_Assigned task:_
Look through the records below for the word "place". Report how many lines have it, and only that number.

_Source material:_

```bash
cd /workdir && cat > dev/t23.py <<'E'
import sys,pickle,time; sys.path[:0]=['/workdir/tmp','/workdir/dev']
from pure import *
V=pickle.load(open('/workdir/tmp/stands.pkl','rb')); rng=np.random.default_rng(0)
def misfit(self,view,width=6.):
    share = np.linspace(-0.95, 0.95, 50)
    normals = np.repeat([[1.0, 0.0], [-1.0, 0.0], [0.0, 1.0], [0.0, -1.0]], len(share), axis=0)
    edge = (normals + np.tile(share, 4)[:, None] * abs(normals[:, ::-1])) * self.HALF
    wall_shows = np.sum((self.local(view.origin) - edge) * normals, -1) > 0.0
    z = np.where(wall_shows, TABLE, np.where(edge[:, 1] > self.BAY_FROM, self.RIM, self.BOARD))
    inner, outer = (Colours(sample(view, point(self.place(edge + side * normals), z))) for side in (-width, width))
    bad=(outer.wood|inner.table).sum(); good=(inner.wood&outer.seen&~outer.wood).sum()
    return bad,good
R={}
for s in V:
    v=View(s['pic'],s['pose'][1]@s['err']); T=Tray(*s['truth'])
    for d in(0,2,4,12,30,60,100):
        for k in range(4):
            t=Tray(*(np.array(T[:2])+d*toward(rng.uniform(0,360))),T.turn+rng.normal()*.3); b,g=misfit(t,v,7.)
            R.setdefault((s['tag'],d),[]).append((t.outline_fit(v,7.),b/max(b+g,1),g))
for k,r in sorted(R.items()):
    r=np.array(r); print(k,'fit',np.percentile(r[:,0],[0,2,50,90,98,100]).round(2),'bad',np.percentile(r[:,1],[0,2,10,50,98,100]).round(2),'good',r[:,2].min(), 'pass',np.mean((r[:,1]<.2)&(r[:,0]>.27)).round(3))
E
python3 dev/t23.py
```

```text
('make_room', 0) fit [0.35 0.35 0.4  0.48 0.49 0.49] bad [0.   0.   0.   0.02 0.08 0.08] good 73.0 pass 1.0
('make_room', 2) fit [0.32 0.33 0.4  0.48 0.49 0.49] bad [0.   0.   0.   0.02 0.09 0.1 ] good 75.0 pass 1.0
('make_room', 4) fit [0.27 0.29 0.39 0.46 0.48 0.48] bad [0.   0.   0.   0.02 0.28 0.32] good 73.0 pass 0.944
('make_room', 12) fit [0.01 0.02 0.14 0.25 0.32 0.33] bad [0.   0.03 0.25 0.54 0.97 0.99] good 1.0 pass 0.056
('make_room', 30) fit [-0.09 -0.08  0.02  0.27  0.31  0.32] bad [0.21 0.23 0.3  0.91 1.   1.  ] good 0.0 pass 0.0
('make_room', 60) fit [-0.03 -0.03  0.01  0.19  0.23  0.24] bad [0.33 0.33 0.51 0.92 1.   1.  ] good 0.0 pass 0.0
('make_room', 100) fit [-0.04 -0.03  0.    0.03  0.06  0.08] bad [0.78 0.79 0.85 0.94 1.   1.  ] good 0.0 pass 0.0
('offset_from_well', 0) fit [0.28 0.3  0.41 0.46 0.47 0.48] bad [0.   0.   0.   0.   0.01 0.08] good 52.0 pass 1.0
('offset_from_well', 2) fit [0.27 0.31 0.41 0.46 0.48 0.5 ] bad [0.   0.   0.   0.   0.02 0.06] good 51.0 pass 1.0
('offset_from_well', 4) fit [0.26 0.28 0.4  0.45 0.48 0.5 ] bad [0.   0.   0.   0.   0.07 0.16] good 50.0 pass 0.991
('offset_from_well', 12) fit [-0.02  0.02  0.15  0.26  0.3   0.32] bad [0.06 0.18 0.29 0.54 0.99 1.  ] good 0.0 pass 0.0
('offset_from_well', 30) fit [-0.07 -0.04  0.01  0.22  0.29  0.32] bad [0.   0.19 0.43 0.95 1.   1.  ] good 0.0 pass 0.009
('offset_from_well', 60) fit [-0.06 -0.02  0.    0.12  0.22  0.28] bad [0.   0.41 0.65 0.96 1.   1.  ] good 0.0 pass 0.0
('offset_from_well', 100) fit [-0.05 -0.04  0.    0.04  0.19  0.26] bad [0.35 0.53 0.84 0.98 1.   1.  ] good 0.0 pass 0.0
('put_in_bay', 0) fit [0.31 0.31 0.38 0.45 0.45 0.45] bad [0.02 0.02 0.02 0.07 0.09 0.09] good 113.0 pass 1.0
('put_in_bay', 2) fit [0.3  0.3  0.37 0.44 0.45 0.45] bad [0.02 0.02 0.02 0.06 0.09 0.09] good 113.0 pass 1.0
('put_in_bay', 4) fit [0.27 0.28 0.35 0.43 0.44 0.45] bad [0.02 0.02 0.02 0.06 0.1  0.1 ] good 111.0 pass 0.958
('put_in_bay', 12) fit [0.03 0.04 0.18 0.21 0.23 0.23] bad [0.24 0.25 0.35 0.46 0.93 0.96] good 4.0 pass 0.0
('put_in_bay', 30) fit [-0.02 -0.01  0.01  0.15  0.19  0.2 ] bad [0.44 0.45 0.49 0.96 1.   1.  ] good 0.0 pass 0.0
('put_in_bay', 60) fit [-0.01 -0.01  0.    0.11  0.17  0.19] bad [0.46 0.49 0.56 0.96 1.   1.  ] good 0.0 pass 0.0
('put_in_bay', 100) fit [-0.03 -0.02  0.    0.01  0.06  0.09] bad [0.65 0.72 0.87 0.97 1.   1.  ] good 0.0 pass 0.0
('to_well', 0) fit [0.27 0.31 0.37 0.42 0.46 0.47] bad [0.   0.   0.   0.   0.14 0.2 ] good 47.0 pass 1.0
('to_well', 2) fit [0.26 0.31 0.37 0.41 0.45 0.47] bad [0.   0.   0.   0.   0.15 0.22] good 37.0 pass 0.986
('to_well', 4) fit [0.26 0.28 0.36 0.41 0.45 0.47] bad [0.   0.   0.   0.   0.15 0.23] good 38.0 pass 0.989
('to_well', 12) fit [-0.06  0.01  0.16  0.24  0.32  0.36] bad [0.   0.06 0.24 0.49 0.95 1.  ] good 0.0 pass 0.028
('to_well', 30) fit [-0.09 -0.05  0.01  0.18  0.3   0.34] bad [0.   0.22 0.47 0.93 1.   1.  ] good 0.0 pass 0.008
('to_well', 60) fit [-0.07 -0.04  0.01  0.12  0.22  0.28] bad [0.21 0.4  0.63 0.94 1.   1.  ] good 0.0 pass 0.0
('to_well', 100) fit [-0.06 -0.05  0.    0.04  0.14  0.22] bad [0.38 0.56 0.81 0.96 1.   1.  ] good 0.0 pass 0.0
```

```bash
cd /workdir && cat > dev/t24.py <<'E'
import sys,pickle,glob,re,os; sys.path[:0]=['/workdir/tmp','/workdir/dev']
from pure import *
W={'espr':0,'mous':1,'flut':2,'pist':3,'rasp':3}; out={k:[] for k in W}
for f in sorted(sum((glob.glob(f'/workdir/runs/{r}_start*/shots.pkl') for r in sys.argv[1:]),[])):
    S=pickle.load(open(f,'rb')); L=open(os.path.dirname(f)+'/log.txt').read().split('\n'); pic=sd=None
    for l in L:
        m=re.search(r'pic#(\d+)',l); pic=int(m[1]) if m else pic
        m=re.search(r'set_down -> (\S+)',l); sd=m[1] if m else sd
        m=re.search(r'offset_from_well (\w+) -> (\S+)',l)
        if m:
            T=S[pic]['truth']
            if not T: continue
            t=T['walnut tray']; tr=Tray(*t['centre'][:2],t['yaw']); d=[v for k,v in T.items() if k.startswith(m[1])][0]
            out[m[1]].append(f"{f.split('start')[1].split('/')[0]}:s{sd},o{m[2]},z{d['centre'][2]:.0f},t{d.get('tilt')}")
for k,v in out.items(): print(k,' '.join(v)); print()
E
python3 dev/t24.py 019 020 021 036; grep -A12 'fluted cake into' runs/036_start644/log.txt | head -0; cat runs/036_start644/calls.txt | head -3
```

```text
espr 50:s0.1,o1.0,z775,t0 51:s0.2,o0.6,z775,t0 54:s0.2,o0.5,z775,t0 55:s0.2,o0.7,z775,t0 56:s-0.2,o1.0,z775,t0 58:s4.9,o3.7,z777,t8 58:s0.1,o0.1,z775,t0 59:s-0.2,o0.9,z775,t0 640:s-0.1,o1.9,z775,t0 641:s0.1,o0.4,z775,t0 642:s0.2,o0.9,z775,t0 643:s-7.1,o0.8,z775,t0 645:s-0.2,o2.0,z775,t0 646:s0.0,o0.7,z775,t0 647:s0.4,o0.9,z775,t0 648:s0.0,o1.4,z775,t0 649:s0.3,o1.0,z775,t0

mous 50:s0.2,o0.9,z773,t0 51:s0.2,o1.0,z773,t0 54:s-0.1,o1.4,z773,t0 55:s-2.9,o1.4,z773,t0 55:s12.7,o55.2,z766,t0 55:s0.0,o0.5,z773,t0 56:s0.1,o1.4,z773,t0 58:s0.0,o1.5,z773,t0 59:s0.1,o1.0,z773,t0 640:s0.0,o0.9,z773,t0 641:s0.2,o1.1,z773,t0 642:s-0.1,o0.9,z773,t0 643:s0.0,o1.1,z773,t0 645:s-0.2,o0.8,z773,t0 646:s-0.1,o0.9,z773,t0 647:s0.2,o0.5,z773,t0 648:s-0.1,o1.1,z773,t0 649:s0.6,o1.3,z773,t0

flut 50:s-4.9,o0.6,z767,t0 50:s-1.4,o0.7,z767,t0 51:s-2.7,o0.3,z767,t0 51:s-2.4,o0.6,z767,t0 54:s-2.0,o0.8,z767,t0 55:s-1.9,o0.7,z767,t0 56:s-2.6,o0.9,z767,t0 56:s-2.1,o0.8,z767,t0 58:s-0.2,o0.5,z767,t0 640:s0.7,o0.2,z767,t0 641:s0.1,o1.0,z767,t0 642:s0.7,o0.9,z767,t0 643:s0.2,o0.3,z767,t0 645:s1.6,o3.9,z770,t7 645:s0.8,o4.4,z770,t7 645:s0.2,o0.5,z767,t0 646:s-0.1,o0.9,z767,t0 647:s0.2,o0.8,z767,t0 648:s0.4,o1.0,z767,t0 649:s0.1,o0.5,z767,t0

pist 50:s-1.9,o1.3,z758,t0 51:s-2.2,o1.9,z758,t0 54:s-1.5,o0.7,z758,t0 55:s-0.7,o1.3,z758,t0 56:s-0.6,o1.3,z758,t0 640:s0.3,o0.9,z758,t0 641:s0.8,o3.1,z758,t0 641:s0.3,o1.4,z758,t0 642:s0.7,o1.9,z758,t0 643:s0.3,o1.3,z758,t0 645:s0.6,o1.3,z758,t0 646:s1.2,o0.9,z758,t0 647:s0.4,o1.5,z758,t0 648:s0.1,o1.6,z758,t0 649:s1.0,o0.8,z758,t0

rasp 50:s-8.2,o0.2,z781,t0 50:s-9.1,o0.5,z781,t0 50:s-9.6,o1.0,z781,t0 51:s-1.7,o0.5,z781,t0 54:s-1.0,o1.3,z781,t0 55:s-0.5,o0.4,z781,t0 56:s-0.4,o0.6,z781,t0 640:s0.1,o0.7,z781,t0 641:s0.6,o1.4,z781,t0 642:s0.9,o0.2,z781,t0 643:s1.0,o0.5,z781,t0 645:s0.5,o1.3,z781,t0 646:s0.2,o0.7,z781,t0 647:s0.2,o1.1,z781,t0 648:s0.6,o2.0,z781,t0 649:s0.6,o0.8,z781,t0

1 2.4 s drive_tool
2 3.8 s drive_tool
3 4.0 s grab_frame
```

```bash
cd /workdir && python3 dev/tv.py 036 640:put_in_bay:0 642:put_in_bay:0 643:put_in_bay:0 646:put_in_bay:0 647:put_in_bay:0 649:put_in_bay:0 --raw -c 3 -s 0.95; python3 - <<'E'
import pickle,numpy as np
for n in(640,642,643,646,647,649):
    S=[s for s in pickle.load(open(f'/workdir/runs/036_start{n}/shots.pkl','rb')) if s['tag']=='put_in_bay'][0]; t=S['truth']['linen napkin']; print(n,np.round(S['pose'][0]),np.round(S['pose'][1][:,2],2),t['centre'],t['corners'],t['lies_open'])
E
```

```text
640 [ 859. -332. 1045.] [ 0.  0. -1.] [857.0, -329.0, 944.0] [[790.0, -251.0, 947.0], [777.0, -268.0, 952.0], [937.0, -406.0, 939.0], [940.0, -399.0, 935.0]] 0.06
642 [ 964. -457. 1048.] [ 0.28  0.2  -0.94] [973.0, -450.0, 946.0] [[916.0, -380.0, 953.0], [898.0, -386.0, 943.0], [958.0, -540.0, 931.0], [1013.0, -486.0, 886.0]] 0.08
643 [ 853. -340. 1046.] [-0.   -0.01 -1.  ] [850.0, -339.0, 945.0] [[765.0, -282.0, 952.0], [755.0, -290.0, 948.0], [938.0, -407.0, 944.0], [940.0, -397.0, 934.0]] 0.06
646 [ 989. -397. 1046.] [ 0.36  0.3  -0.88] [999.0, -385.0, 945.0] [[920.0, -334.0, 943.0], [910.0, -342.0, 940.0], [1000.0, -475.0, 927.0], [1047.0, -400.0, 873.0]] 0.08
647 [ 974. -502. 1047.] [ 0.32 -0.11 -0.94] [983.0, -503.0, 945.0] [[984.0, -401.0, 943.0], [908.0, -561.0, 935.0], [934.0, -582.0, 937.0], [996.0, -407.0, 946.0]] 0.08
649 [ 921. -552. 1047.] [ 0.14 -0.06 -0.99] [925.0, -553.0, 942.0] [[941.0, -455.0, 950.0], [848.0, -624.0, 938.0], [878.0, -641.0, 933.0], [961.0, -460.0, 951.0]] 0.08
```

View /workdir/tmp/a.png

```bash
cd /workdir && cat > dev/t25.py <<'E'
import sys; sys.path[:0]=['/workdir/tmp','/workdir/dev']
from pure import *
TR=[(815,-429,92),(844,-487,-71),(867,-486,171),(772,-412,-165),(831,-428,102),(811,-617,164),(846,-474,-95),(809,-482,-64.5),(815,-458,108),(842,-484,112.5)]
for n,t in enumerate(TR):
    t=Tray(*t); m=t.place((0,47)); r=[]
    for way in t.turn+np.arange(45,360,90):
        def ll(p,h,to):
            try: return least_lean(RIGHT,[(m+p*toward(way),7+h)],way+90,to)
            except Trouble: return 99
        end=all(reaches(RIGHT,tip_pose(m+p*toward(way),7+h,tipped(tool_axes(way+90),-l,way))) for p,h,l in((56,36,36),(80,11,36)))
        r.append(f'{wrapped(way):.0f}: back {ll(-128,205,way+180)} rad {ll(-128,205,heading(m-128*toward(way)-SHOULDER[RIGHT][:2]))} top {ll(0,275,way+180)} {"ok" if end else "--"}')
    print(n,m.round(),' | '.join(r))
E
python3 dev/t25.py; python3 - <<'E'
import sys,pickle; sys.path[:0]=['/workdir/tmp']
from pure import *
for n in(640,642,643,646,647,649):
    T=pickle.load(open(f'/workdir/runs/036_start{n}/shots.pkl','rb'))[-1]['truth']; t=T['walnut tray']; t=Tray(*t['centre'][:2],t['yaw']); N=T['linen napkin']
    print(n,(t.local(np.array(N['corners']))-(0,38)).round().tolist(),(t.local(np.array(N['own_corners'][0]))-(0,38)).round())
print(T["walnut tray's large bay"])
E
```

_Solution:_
2